The above distinction between the indifferent and the proper conception of planetary civilization has implications for other forms of emergent complexity. In particular, it has implications for biology, which is another planetary-scale emergent complexity. We can distinguish between two conceptions of planetary life, which we may call the indifferent and the proper conception. The indifferent conception of planetary scale life is that (analogous to civilization) life may have originated in a multiple geologically distinct locations, but eventually life spread over the entire planet and grew together into a single planetary-scale biosphere. Again, as with civilization, this planetary-scale life has been continuous for almost four billion years, but no single form of life is present for the entire history of the biosphere. Rather, life overlaps, with new species coming into existence even as other species are going extinct. Like the fibers in Wittgenstein’s rope metaphor, the unity and continuity of the biosphere is a function of many different forms of life that overlap and intersect over time.

The proper conception of planetary-scale life may be identified with James Lovelock’s Gaia Hypothesis, in which the biosphere itself is a living organism — a superorganism, to be sure, like a termite mound or a bee hive, but still an organism that self-regulates and so can maintain homeostasis on a changing Earth — planetary scale homeostasis. We know that Earth in its four billion years as a habitable and indeed as an inhabited planet has passed through periods of extreme cold and extreme heat, but these climatological extremes have never exceeded the ability of life to adapt to prevailing conditions. The homeostatic function of life on a planetary scale can be used to explain how life was able to form despite the sun being cooler in the past (the “Faint Young Sun” problem), and that life formed under these conditions was able not only able to adapt and survive, but it kept the surface of Earth within relatively clement parameters so that, for example, there has been liquid water on Earth’s surface for four billion years. This also suggests an explanation for conditions on Mars. The faint young sun problem is even more severe for Mars than it is for Earth, but we now have ample geological evidence that Mars had shallow seas early in its history. Whether life formed and existed briefly on Mars, or life never formed at all on Mars, life was never present at a threshold sufficient to maintain the Martian climate in homeostasis, so the planet freeze dried itself and its oceans evaporated.

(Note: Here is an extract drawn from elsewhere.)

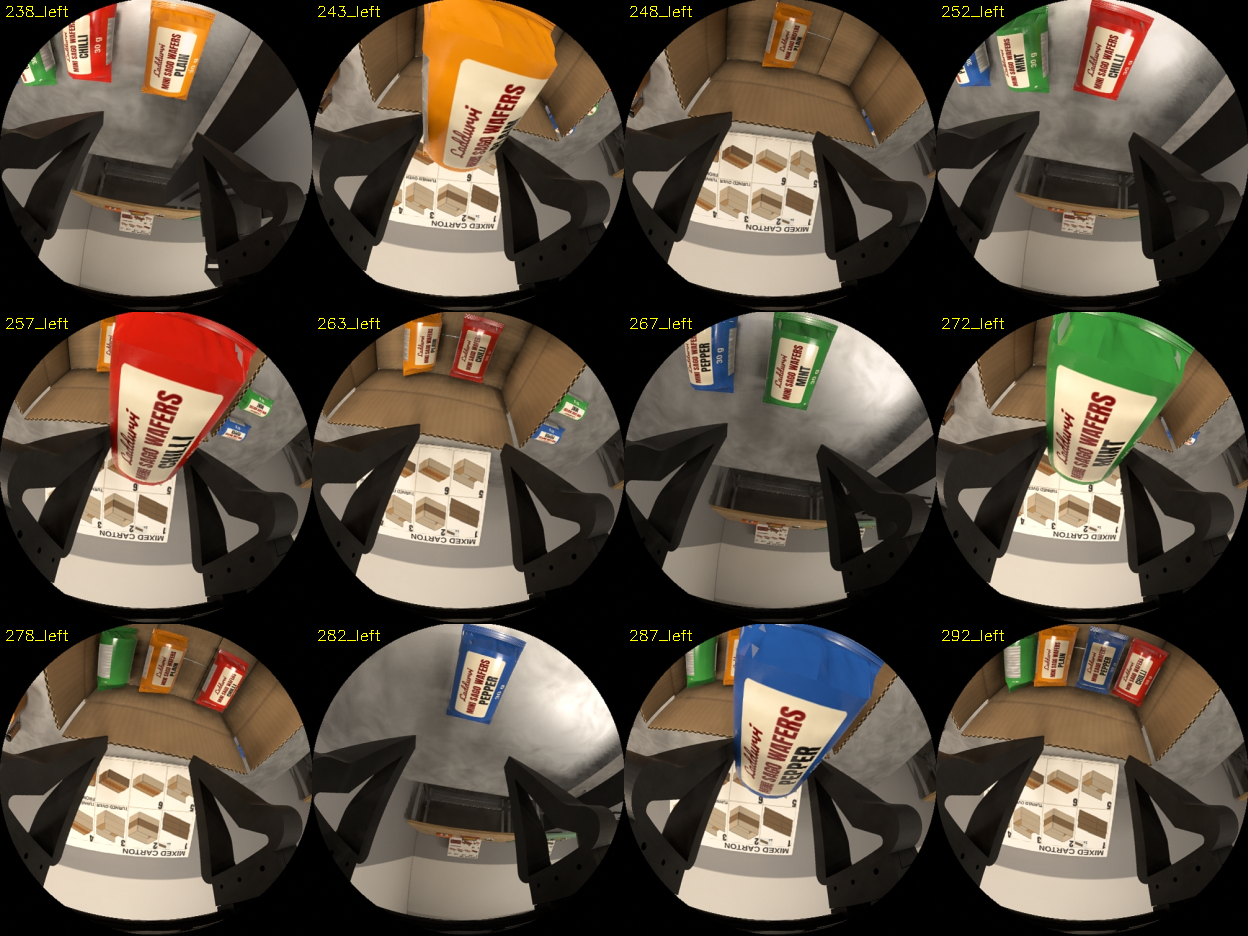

The indifferent and proper conceptions of planetary-scale life are not mutually exclusive; the two could well coincide. So too for civilization: the indifferent and proper conceptions of planetary civilization are not mutually exclusive, and we could define a condition of civilization in which the two conceptions coincide.

A final reflection on the foregoing: in contemplating the history of life on Earth it is important to keep firmly in mind that the vast bulk of this history was microbial. “Animals” in any recognizable sense did not come into being until about 700 million years before present, and animals on land don’t arrive until hundreds of millions of years later. It is entirely possible that the formation of a planetary-scale biosphere lasted as long as the entire epoch of animals to date. The hundred million years or more of mammalian evolution is a mere rounding error at these time scales. If the terrestrial biosphere is properly planetary scale life, i.e., if Lovelock’s Gaia hypothesis holds, it holds for biospheres of microbes.